The audit also found hundreds of thousands of dollars that may have been spent on legitimate expenses, but were poorly accounted for — incomplete time sheets, invoices with no description of services, that kind of thing.
As much as Republicans (and some Democrats) in the state legislature are using the findings as an opportunity to sneer at typical liberal spendthrifts who have squandered our hard-earned tax dollars (and on what?
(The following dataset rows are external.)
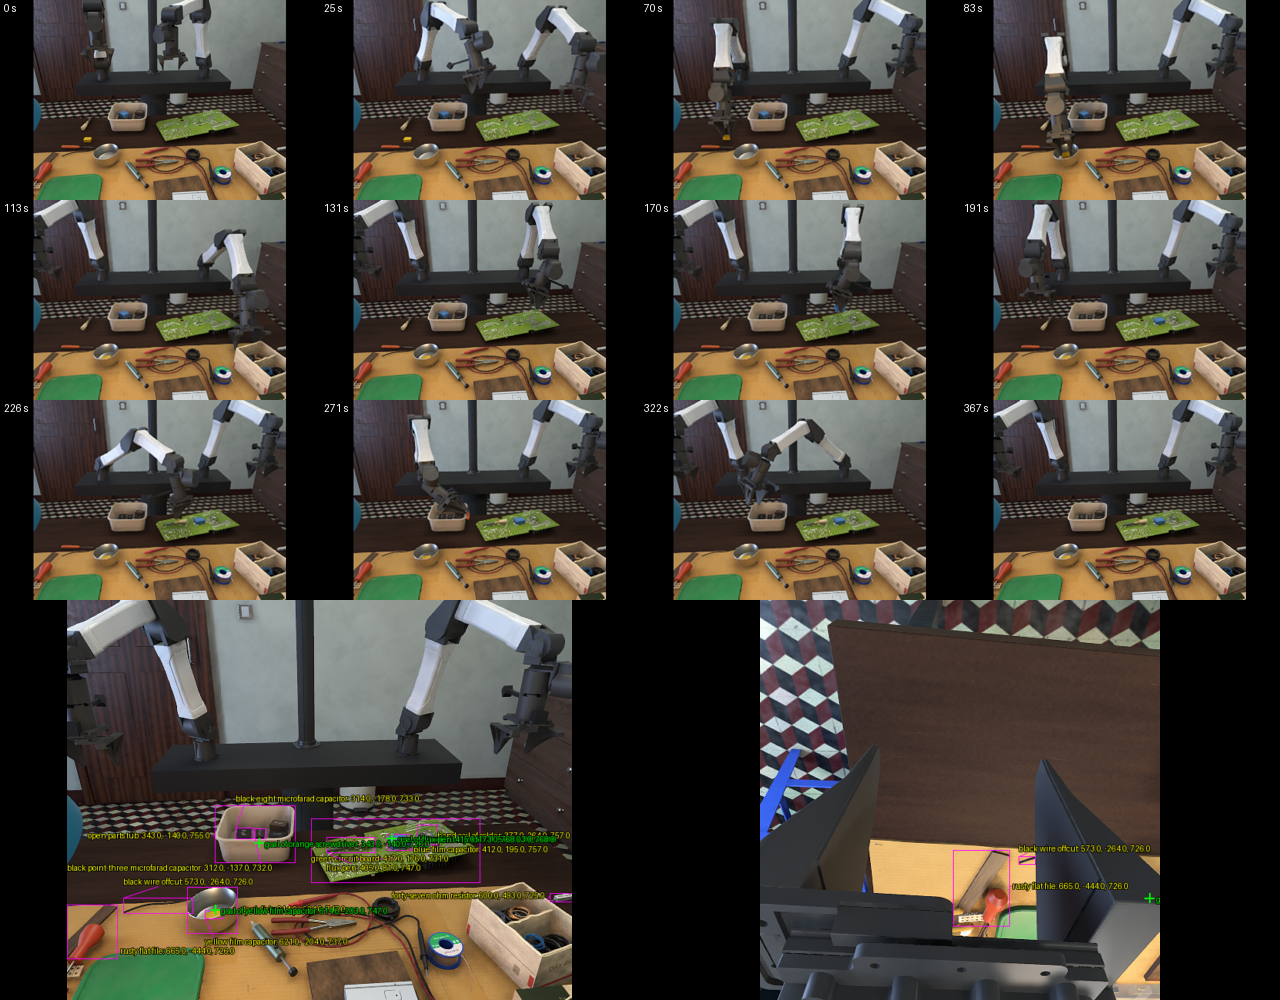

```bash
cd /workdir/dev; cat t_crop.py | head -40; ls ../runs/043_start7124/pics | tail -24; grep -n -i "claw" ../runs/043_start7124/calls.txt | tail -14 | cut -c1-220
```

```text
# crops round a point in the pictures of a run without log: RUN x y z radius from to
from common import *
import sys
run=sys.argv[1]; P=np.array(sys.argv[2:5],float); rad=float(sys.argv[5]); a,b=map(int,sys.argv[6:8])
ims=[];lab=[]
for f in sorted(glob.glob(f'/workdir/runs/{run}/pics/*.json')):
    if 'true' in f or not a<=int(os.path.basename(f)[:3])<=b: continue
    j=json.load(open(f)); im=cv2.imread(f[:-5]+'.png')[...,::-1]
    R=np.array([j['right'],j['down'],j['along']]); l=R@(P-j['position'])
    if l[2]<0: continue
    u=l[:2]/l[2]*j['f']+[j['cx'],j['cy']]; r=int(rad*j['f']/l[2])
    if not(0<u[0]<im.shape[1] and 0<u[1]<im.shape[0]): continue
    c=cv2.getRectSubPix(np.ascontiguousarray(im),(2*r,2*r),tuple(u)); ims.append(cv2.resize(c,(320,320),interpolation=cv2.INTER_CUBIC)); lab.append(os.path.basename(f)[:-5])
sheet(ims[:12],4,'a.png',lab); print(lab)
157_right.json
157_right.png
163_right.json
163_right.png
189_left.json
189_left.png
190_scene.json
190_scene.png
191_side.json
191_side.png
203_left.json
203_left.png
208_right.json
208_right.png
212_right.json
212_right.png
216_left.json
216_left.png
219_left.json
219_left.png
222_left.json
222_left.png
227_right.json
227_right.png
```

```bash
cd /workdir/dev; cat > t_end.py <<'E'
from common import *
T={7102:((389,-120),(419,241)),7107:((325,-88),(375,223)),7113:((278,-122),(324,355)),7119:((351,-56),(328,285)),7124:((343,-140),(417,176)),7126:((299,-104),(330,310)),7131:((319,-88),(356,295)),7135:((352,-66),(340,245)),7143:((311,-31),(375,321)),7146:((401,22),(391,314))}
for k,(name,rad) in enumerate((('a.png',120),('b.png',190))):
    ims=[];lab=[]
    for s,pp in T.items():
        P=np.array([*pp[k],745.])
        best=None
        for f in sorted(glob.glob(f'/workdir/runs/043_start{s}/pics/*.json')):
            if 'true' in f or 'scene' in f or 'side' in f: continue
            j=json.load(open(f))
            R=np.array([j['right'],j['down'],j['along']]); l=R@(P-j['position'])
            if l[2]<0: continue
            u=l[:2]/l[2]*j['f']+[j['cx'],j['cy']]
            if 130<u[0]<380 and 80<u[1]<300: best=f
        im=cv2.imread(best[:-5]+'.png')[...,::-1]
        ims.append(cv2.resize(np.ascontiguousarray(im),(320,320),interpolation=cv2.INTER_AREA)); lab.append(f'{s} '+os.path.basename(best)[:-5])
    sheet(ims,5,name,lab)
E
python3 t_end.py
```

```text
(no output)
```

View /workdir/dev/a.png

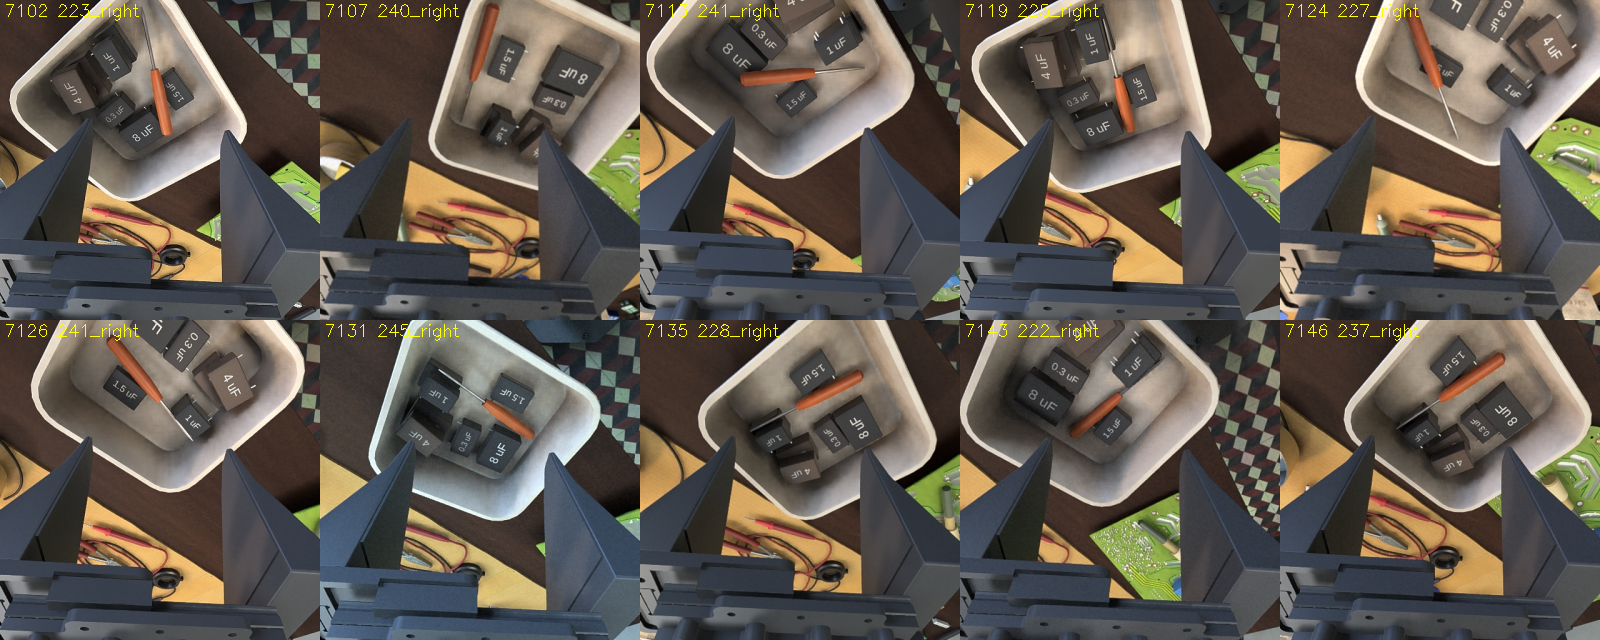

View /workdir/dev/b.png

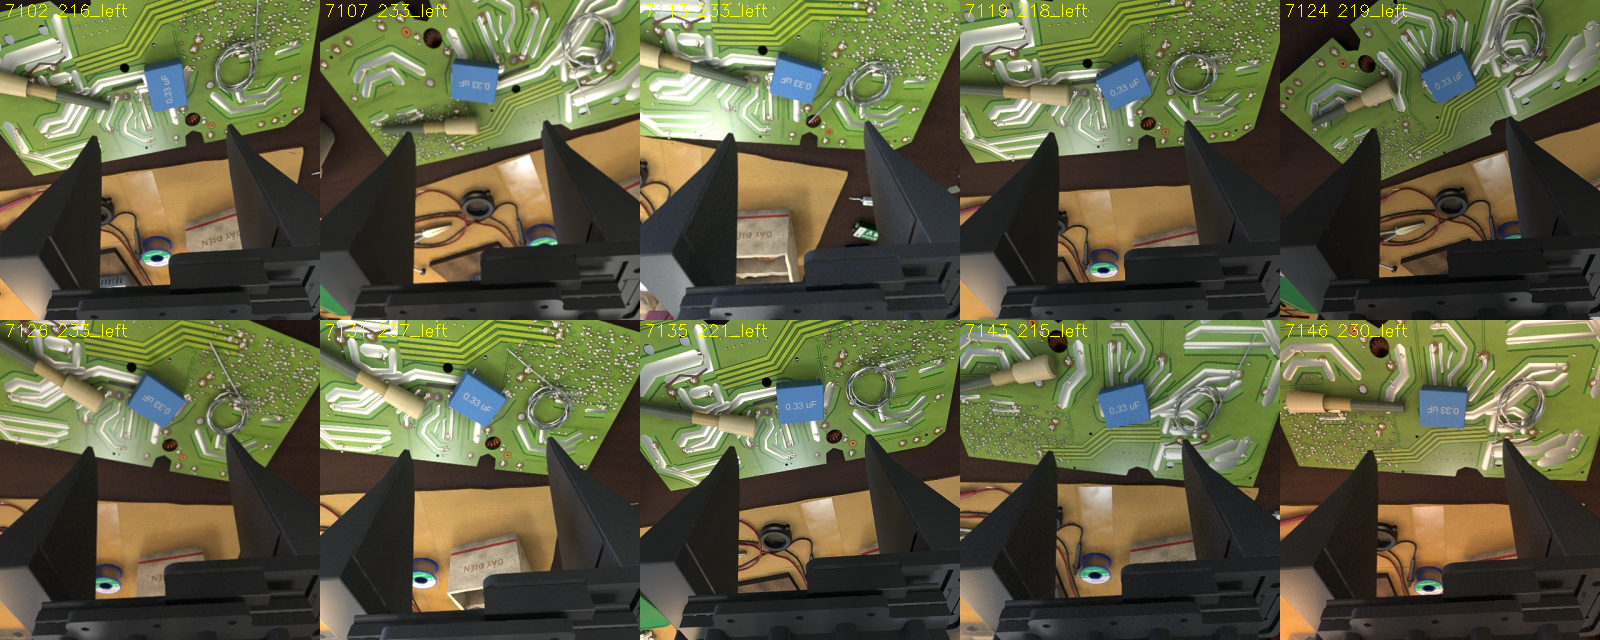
Makeovers?! Cruises?!), the reality is probably a little more complicated, and a little less politically convenient.
I told you. They’ve just been biding their time, waiting for any excuse to seize our pop-tarts.
I missed this the first time around. A second-grader at Park Elementary was suspended earlier this month for — allegedly — biting at his breakfast pastry until it looked like a gun and making “inappropriate gestures that disrupted the class.”
Baltimore City schools have got a suspension problem — over 10,000 suspensions a year, district-wide. And that’s particularly an issue when you look at the link between out-of-school suspensions and test scores. On the 2012 Maryland School Assessments, “students who attended school regularly scored 22 percentage points higher in math and 17 percentage points higher in reading.”